Eid al-Adha, celebrated this past Thursday, marks one of the two most important religious holidays for Muslims around the world.
Different from Eid al-Fitr, which celebrates the end of a month-long fast, Eid al-Adha marks the end of the 10-day pilgrimage known as the hajj.
Able-bodied Muslims who can afford to do so are required to perform the Islamic holy pilgrimage to Mecca at least once in their lifetime.
Earlier in the day, Muslims around the world were shocked by news of a stampede in Mina, Saudi Arabia which killed over 700 people as pilgrims were on their way to perform a Hajj ritual. More than 800 were injured. For Muslims in Canada, celebrating Eid this year is especially poignant given the current refugee crisis in Europe.
“This Eid, the [sermon] was mostly about the refugees throughout the world and how we can help, how we can contribute,” says Aamir Jamal, a professor in social work at St. Thomas University in Fredericton, New Brunswick.
Jamal is a member of the Fredericton Islamic Association (FIA), a local organization that has teamed up with churches and other community groups in Fredericton to help bring refugees to Canada and support them when they arrive.
“This Eid reminds us to think beyond ourselves and we develop empathy for the weak among us.”
During this year’s Eid celebration, Jamal says Fredericton Muslims started a new initiative to support five new refugee families by contributing their portions of qurbani – the ritual sacrifice of lamb, goat or cow – to the families.

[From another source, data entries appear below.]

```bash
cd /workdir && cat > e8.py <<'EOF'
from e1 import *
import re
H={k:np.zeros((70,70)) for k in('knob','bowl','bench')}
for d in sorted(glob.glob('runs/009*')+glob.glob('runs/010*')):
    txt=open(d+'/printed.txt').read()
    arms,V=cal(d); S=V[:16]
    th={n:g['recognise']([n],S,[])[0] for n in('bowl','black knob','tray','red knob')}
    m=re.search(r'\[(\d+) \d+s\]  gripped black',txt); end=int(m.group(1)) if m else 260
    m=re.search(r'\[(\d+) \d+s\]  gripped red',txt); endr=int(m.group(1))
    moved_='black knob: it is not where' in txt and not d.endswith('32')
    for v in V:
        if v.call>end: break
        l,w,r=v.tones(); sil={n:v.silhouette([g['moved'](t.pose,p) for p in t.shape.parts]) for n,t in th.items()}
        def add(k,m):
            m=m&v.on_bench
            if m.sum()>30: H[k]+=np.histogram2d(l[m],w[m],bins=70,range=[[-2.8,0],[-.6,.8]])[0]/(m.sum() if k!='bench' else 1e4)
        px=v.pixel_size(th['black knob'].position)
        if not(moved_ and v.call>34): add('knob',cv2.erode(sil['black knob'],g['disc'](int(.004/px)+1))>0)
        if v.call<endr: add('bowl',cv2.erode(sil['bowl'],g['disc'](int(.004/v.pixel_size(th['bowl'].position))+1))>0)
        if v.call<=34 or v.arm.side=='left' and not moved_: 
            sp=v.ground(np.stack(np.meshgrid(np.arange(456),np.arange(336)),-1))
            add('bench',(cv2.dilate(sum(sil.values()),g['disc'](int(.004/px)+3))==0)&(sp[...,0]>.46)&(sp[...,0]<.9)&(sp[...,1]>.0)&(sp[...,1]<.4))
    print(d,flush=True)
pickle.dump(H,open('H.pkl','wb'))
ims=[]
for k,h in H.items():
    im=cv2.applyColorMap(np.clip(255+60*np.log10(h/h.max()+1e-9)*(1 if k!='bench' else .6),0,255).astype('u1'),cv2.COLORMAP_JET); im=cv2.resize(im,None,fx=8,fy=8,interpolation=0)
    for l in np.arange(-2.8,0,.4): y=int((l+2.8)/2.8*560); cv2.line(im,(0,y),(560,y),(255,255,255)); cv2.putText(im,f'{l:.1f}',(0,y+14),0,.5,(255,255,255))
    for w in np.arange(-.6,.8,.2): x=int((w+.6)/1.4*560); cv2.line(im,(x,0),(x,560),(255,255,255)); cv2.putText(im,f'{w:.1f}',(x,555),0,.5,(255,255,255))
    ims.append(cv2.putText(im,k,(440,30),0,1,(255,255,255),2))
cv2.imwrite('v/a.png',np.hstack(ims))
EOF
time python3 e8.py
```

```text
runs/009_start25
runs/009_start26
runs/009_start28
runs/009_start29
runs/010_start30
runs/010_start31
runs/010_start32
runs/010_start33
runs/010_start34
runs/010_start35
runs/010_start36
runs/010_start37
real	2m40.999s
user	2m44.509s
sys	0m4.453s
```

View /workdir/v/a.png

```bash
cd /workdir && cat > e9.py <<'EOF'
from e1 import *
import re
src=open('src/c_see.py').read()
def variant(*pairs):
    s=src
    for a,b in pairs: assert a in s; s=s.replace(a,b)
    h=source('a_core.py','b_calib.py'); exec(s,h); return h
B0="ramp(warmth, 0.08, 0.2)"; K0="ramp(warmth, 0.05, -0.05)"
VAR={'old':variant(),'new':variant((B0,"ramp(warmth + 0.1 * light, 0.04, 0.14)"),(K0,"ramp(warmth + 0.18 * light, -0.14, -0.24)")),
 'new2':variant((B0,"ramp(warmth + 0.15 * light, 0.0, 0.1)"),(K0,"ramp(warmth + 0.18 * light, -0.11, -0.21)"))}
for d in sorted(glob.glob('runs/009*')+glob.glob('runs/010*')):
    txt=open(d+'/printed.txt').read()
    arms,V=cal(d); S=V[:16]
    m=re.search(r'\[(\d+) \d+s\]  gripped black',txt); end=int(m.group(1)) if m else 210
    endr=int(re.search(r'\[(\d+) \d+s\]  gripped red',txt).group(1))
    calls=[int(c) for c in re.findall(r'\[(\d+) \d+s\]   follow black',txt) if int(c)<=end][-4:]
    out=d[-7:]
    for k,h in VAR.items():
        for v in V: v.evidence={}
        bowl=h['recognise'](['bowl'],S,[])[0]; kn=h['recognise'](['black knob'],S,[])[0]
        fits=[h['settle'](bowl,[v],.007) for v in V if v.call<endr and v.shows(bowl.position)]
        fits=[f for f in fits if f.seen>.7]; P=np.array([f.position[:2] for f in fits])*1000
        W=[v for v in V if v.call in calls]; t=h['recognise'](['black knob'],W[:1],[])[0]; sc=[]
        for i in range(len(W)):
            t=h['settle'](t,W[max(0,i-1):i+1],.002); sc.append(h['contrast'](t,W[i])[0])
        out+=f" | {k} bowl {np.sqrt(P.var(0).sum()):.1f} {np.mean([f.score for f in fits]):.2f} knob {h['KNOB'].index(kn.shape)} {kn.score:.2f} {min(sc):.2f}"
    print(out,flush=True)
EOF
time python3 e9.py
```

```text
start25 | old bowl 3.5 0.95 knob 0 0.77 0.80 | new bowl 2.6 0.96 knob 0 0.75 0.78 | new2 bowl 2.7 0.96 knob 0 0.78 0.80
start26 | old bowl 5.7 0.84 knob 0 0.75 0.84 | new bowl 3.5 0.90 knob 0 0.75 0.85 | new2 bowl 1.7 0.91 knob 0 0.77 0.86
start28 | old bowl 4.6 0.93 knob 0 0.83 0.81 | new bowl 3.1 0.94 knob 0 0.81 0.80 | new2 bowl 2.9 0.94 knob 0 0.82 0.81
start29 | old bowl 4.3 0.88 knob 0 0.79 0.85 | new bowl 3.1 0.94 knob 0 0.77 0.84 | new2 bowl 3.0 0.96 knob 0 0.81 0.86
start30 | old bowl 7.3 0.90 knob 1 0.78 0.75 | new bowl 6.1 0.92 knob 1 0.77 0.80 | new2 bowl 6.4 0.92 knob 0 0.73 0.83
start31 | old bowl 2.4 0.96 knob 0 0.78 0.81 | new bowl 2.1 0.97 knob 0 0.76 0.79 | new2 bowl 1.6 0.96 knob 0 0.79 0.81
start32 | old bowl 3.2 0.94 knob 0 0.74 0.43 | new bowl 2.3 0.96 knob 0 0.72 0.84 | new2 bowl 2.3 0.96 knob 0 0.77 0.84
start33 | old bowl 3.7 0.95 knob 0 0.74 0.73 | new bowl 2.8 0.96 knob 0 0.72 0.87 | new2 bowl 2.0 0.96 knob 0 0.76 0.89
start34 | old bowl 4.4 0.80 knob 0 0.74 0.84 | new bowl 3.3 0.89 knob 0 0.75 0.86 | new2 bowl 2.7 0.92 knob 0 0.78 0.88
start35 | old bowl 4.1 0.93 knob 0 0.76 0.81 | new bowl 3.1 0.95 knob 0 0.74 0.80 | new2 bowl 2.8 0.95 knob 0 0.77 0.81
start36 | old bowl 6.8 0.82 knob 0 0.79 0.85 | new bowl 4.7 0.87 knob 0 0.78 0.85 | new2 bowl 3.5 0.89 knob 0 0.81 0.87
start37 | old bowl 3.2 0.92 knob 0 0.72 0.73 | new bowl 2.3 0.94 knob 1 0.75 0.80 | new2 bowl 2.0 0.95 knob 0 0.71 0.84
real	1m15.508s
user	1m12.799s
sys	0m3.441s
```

The community is also continuing to assist the families with registering their children in school, finding a place to live and settling down in Canada.
Jamal says helping refugee families to start their lives in Canada fits in with the purpose of Eid.
“The theme and the philosophy behind this Eid is qurbani and sacrifice and thinking about others and giving things up for others,” he explains. “This Eid reminds us to think beyond ourselves and we develop empathy for the weak among us.”
Importance of fostering community
Former resident of Fredericton, Nora Shafe Fathalipour says there are more ways to celebrate Eid in Toronto because of the much larger Muslim population in the Greater Toronto Area (GTA).(Fredericton is home to between 200 and 300 Muslim families.)
“In Toronto, you have the option to go to a lot of different places,” Fathalipour says. “Going to Eid prayer also means a chance to socialize,” she adds.
“If we have enmity among ourselves, we’re not going to be able to solve the local or wider issues or have any sympathy.”
Currently taking graduate courses at the University of Toronto, Fathalipour attended the morning Eid prayers organized at the U of T Muslim Chaplaincy, where the sermon also touched on the importance of fostering community and supporting one another.
“It was a reminder of our social responsibility as a community towards each other,” says Fathalipour.
“The reason why people are able to kill each other or not feel remorse when other people are hurt is because we start from this position of enmity,” she says. “If we have enmity among ourselves, we’re not going to be able to solve the local or wider issues or have any sympathy.”
Fathalipour says this year’s Eid sermon reflected the need for compassion between individual community members that can lead to solving wider issues like the lack of support for war-weary refugees making their way across Europe.
Better late than never
For Jamal Osman, one of the vice presidents of the Muslim Community of Edmonton (MCE) mosque, support for the current wave of refugees is part of his community’s ongoing efforts. He says there are many Muslims in Edmonton with close ties to victims of the Syrian conflict.
Osman says the community has been working to support victims of the Syrian war and other refugees, and efforts include supporting newcomer refugee families as well as doctors in the community who volunteer with Doctors Without Borders.
“We’ve been in the trenches from the beginning years and years ago,” Osman says.
“We haven’t loss sight of our responsibility to help our brothers and sisters.”
So even though celebrations at the MCE mosque aren’t particularly focused on the refugee crisis, Osman explains, “We haven’t loss sight of our responsibility to help our brothers and sisters.”
In fact, Edmonton’s Islamic Family and Social Services (IFSSA) has taken the lead to represent the collective efforts of the Edmonton Muslim community in alleviating the refugee crisis.
“We are behind the scenes laying the groundwork for IFSSA to be in the position to be able to support Syrian refugees once they are able and ready to come to Canada,” Osman says.
He adds that he feels the current heightened attention on the needs of refugees is overdue given the crisis has been brewing for years, but it’s better late than never.
“We’ll take what we can get,” Osman says, “because, at the end of the day, it is intended to help these folks that are in dire need.”